Five-year property tax phase-in still not approved

Jessica Parks
The Nassau County Executive and Legislative Building as seen in Garden City. (Photo by Noah Manskar)

State legislators approved a five-year phase-in of property tax increases and decreases for Nassau County taxpayers when passing the state budget in early April.

At the end of April, Nassau County Executive Laura Curran submitted local legislation to the County Legislature to ratify the Taxpayer Protection Plan, which is expected to ease the shock from increased property taxes as a result of the countywide reassessment.

County legislators of the Democratic Minority Caucus took to the steps of the Legislature building in Mineola last Wednesday to demand Presiding Officer Richard Nicolello (R-New Hyde Park) and the Majority Caucus take the necessary steps towards implementing and ratifying the five-year phase-in.

A statement from the Republican Majority Caucus said that while Republican legislators have every intention of passing the Taxpayer Protection Plan, they won’t until they are able to tell their constituents that their assessments are correct and came from a fair and accurate process.

“The Democrats should be doing the same to protect their constituents,” said the Majority’s deputy director of communications, Chris Boyle.
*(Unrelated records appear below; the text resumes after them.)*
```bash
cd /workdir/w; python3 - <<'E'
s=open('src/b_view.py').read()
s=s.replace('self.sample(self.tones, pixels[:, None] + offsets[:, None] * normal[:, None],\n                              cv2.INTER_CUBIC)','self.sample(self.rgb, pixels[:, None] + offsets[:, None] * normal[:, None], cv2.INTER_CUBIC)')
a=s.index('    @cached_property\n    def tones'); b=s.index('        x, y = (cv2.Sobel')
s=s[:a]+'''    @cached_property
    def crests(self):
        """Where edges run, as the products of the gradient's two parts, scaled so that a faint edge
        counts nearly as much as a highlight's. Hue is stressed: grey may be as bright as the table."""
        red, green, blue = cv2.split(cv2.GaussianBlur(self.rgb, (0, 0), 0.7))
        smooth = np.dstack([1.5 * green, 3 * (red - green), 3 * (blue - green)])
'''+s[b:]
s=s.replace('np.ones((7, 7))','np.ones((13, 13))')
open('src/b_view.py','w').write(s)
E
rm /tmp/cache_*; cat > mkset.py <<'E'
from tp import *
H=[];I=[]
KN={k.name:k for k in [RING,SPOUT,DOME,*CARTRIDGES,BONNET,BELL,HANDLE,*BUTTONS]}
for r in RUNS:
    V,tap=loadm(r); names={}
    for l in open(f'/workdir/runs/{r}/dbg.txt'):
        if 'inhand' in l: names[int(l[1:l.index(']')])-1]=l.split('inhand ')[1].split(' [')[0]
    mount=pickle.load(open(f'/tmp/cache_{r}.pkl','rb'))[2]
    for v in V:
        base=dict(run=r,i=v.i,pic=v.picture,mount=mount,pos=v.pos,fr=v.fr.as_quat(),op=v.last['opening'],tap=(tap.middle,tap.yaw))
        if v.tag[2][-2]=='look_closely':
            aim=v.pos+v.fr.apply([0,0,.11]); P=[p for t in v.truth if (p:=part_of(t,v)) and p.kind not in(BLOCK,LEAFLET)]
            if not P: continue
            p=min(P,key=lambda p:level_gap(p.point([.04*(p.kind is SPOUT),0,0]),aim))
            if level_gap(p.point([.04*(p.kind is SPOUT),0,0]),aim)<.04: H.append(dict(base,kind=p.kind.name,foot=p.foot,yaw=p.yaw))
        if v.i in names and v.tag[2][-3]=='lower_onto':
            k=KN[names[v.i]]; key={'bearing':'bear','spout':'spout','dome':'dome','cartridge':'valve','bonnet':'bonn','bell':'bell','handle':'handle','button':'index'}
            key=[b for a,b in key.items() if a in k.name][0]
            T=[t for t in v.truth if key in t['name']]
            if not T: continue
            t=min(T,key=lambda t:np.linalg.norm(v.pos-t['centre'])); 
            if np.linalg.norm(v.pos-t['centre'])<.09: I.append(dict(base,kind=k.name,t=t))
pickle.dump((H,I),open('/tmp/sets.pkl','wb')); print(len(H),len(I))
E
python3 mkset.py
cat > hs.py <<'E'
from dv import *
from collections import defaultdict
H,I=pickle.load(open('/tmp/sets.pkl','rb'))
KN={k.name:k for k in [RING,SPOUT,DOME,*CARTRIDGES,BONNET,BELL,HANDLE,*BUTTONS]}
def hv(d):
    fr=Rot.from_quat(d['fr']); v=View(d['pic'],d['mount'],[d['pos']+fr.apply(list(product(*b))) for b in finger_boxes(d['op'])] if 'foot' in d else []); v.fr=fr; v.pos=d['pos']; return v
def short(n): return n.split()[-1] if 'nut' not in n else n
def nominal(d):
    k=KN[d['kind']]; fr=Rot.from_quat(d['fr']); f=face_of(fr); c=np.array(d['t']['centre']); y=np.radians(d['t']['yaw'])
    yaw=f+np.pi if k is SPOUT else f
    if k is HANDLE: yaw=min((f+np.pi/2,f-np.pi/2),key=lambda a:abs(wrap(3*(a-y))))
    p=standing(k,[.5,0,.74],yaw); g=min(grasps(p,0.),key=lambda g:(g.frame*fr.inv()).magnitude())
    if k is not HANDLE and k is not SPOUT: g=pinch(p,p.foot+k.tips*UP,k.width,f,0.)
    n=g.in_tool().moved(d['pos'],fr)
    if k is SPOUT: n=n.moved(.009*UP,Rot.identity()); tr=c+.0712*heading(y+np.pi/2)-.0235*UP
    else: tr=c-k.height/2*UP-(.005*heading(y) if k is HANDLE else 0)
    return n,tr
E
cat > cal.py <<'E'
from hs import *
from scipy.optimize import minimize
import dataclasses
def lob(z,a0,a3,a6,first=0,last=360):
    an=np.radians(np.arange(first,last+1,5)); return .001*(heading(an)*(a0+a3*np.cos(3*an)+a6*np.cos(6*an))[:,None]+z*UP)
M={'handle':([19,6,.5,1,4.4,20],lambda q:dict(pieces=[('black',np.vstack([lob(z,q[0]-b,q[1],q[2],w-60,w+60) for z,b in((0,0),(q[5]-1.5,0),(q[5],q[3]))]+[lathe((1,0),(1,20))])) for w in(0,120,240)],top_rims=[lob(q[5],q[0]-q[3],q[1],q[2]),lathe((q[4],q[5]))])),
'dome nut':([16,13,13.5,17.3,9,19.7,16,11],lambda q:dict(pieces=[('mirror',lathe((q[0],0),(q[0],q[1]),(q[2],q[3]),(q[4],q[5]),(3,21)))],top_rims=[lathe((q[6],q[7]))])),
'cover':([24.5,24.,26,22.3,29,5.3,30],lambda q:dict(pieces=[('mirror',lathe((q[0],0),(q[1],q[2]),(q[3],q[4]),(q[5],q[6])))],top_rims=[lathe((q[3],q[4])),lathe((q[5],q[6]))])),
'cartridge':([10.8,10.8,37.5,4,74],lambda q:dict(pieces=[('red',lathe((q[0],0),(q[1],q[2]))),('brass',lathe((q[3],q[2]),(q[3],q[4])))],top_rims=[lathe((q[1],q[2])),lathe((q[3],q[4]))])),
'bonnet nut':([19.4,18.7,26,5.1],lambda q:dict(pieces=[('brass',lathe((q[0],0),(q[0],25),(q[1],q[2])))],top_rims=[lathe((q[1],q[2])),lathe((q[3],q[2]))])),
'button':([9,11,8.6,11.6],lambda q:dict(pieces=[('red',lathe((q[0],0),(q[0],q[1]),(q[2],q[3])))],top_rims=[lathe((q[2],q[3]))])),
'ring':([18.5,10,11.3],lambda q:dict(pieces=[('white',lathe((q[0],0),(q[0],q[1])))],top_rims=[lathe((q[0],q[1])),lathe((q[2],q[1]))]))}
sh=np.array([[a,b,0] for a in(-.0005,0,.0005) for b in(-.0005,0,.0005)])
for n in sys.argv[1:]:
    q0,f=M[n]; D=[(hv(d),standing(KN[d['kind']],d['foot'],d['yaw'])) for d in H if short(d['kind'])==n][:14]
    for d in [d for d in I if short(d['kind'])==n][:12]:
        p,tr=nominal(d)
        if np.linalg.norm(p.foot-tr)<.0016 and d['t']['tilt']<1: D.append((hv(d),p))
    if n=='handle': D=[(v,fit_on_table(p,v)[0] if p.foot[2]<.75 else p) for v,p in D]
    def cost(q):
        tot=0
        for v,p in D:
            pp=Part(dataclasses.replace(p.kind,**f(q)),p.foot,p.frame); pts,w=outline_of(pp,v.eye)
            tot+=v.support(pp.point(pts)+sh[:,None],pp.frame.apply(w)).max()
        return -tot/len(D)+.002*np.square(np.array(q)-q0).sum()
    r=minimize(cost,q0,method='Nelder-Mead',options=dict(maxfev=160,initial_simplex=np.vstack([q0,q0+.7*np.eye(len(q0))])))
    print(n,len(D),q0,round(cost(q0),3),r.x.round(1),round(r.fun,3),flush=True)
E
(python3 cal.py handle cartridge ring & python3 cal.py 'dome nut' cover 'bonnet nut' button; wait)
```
Curran holds firm that the home values calculated under the reassessment are fair and accurate. She touts an independent analysis conducted earlier in the year which concluded that the inaccurate and unfair wide disparities among home values that developed when an unqualified assessor was in office had been eliminated.

To further illustrate the Majority’s concerns, the statement also said that the 2020-21 tax notices that Curran and county Democrats said would be posted online have yet to appear. 

Under the five-year phase-in, taxpayers would see an additional 20 percent of their total expected tax increase or decrease each year for five years.

The county Legislature has until November 2020 to vote to implement the phase-in for it to go into effect for the 2020-21 tax season.